History

Nazi Germany
- Name: U-447
- Ordered: 6 August 1940
- Builder: Schichau-Werke, Danzig
- Yard number: 1507
- Laid down: 1 July 1941
- Launched: 30 April 1942
- Commissioned: 11 July 1942
- Fate: Sunk on 7 May 1943

General characteristics
- Class & type: Type VIIC submarine
- Displacement: 769 tonnes (757 long tons) surfaced; 871 t (857 long tons) submerged;
- Length: 67.10 m (220 ft 2 in) o/a; 50.50 m (165 ft 8 in) pressure hull;
- Beam: 6.20 m (20 ft 4 in) o/a; 4.70 m (15 ft 5 in) pressure hull;
- Draught: 4.74 m (15 ft 7 in)
- Installed power: 2,800–3,200 PS (2,100–2,400 kW; 2,800–3,200 bhp) (diesels); 750 PS (550 kW; 740 shp) (electric);
- Propulsion: 2 shafts; 2 × diesel engines; 2 × electric motors;
- Speed: 17.7 knots (32.8 km/h; 20.4 mph) surfaced; 7.6 knots (14.1 km/h; 8.7 mph) submerged;
- Range: 8,500 nmi (15,700 km; 9,800 mi) at 10 knots (19 km/h; 12 mph) surfaced; 80 nmi (150 km; 92 mi) at 4 knots (7.4 km/h; 4.6 mph) submerged;
- Test depth: 230 m (750 ft); Crush depth: 250–295 m (820–968 ft);
- Complement: 4 officers, 40–56 enlisted
- Armament: 5 × 53.3 cm (21 in) torpedo tubes (4 bow, 1 stern); 14 × torpedoes; 1 × 8.8 cm (3.46 in) deck gun (220 rounds); 1 x 2 cm (0.79 in) C/30 AA gun;

Service record
- Part of: 8th U-boat Flotilla; 11 July 1942 – 28 February 1943; 9th U-boat Flotilla; 1 March – 7 May 1943;
- Identification codes: M 17 865
- Commanders: Kptlt. Friedrich-Wilhelm Bothe; 11 July 1942 – 7 May 1943;
- Operations: 2 patrols:; 1st patrol:; 20 February – 24 March 1943; 2nd patrol:; 27 April – 7 May 1943;
- Victories: None

= German submarine U-447 =

German World War II submarine

German submarine U-447 was a Type VIIC U-boat built for Nazi Germany's Kriegsmarine for service during World War II.
She was laid down on 1 July 1941 by Schichau-Werke, Danzig as yard number 1507, launched on 30 April 1942 and commissioned on 11 July 1942 under Oberleutnant zur See Friedrich-Wilhelm Bothe.

==Design==
German Type VIIC submarines were preceded by the shorter Type VIIB submarines. U-447 had a displacement of 769 t when at the surface and 871 t while submerged. She had a total length of 67.10 m, a pressure hull length of 50.50 m, a beam of 6.20 m, a height of 9.60 m, and a draught of 4.74 m. The submarine was powered by two Germaniawerft F46 four-stroke, six-cylinder supercharged diesel engines producing a total of 2800 to 3200 PS for use while surfaced, two AEG GU 460/8-276 double-acting electric motors producing a total of 750 PS for use while submerged. She had two shafts and two 1.23 m propellers. The boat was capable of operating at depths of up to 230 m.

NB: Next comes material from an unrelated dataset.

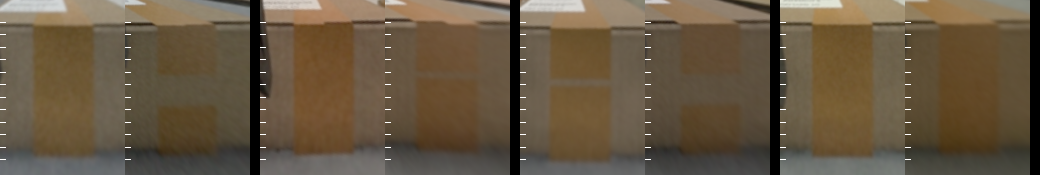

The submarine had a maximum surface speed of 17.7 kn and a maximum submerged speed of 7.6 kn. When submerged, the boat could operate for 80 nmi at 4 kn; when surfaced, she could travel 8500 nmi at 10 kn. U-447 was fitted with five 53.3 cm torpedo tubes (four fitted at the bow and one at the stern), fourteen torpedoes, one 8.8 cm SK C/35 naval gun, 220 rounds, and a 2 cm C/30 anti-aircraft gun. The boat had a complement of between forty-four and sixty.

==Service history==
The boat's career began with training at 8th U-boat Flotilla on 11 July 1942, followed by active service on 1 March 1943 as part of the 9th Flotilla for the remainder of her service. In 2 patrols she sank no ships.

===Wolfpacks===
U-447 took part in three wolfpacks, namely:
- Neuland (4 – 6 March 1943)
- Ostmark (6 – 11 March 1943)
- Drossel (29 April – 7 May 1943)

===Fate===
U-447 was sunk on 7 May 1943 in the North Atlantic in position , by depth charges from 2 RAF Hudson bombers from 233 Squadron. All crew members died.